差異に目を奪われる

11/December/2023 in Tokyo

*English ver

ヨーロッパで生活して現地の人々の顔を毎日見ていると、そこにはあるパターンが見え始める

顔の作りのベースの部分を共有している人たち、つまり「よく似た顔」を見かけるのである

そしてそれはおそらく、自分のような遠くの国から来た外国人にしか見えないと思われるもので、現地の人には認識できないものであろう。


「黒人の顔はみな同じに見える」とか「アジア人の顔はみな同じに見える」とかいったりするが、これは顔に対する認識が荒らすぎて、ひとつひとつの顔の差異が見えないことに由来する。

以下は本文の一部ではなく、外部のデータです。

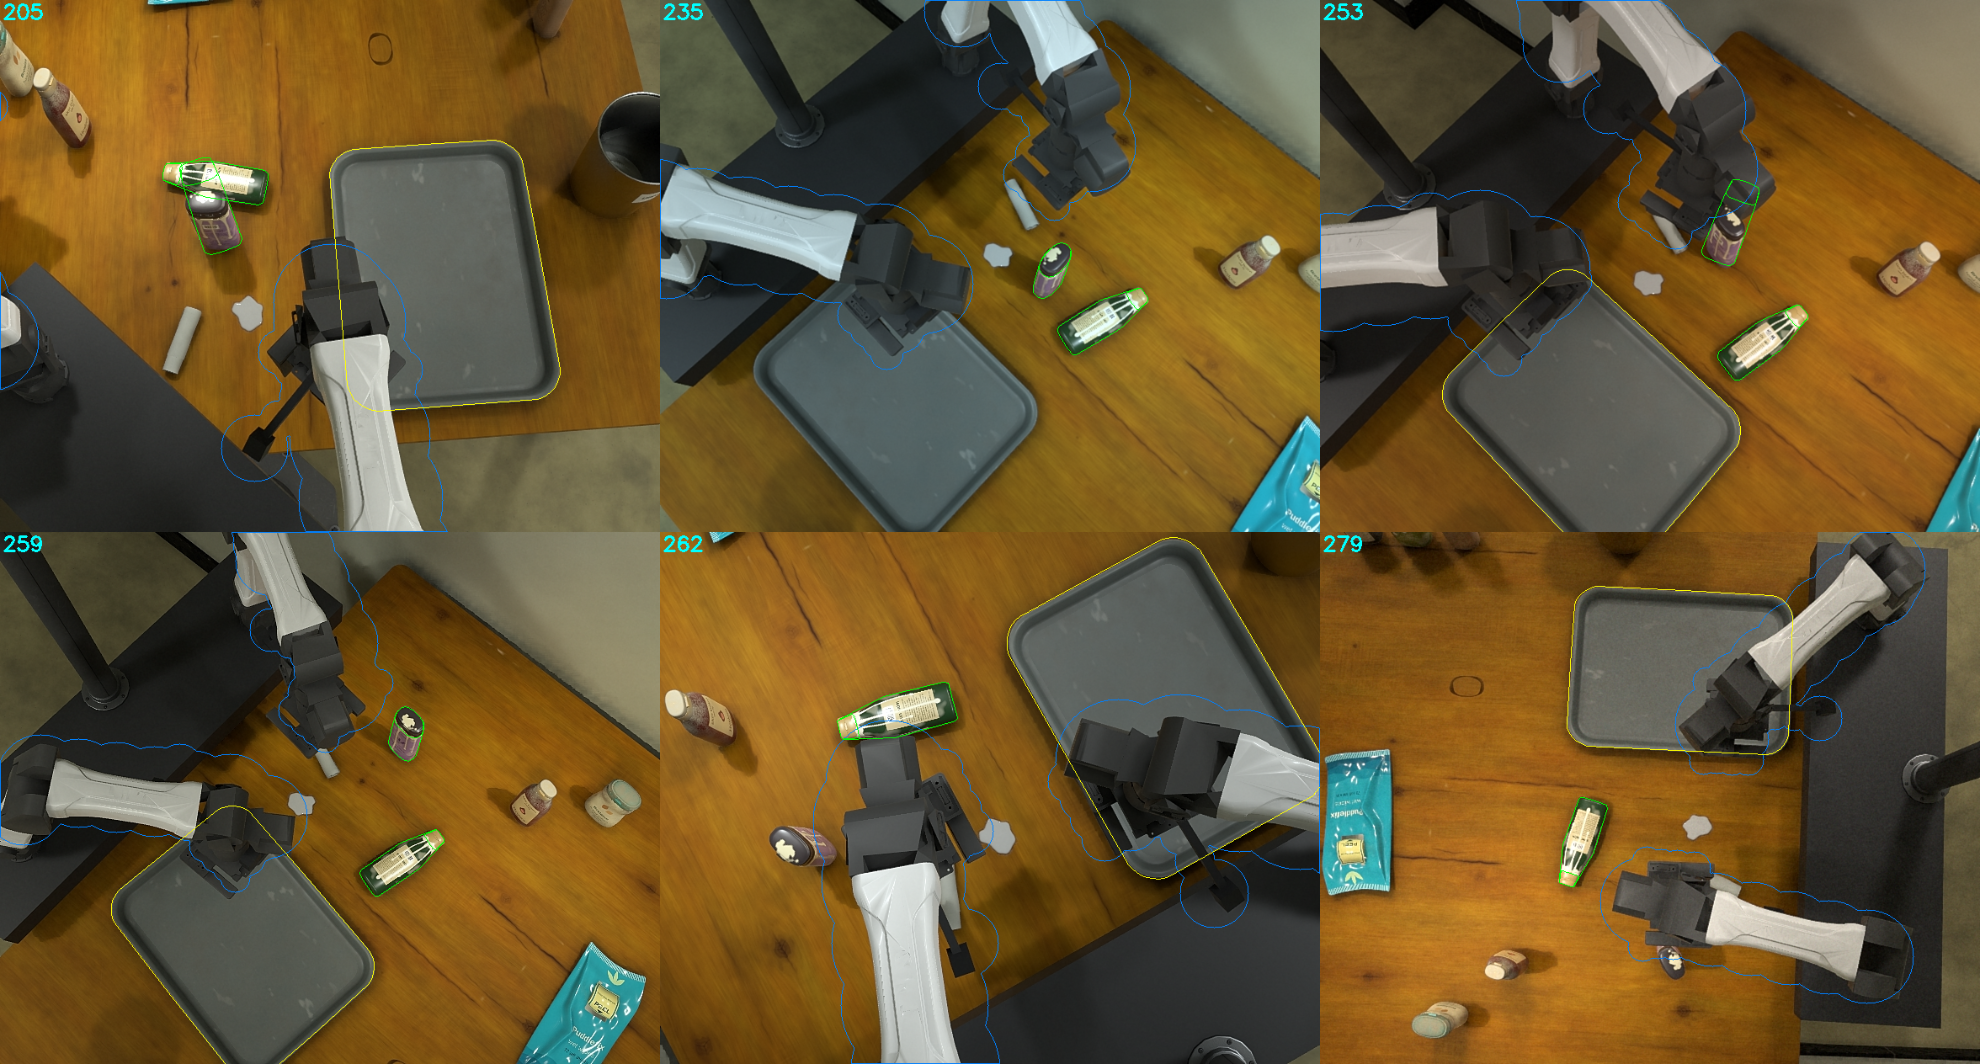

しかしその環境に身を置いてしばらく経つと、(当たり前だが)一人一人の顔が違うことがわかってくる。

そしてこの時がおそらく唯一、冒頭に書いた顔の作りのパターンを認識できる段階である。

これよりもさらに時間が経って、現地の人と同じくらいその環境に身を置くと、個々の顔にある微妙な差異が見えるようになってくるが、同時にその細かな差異に目を奪われて、鳥瞰図のような大きな視点で認識することができなくなる。

つまり私のような部外者は、認識がやや大雑把である故に共通する要素を見つけやすいが、現地の人は個々の差異に敏感なため、共通する要素で対象をくくることが難しくなってくるのである。


こう考えてくると、日本にやってきた外国人旅行者に自分がどう見られているのかと不思議に感じ始める。

「私の顔は唯一無二で、似た者はいない」と私は厚かましく思っているが、その実外国人旅行者の彼らには「あ、似た顔を昨日見たな」と思われているのかもしれない。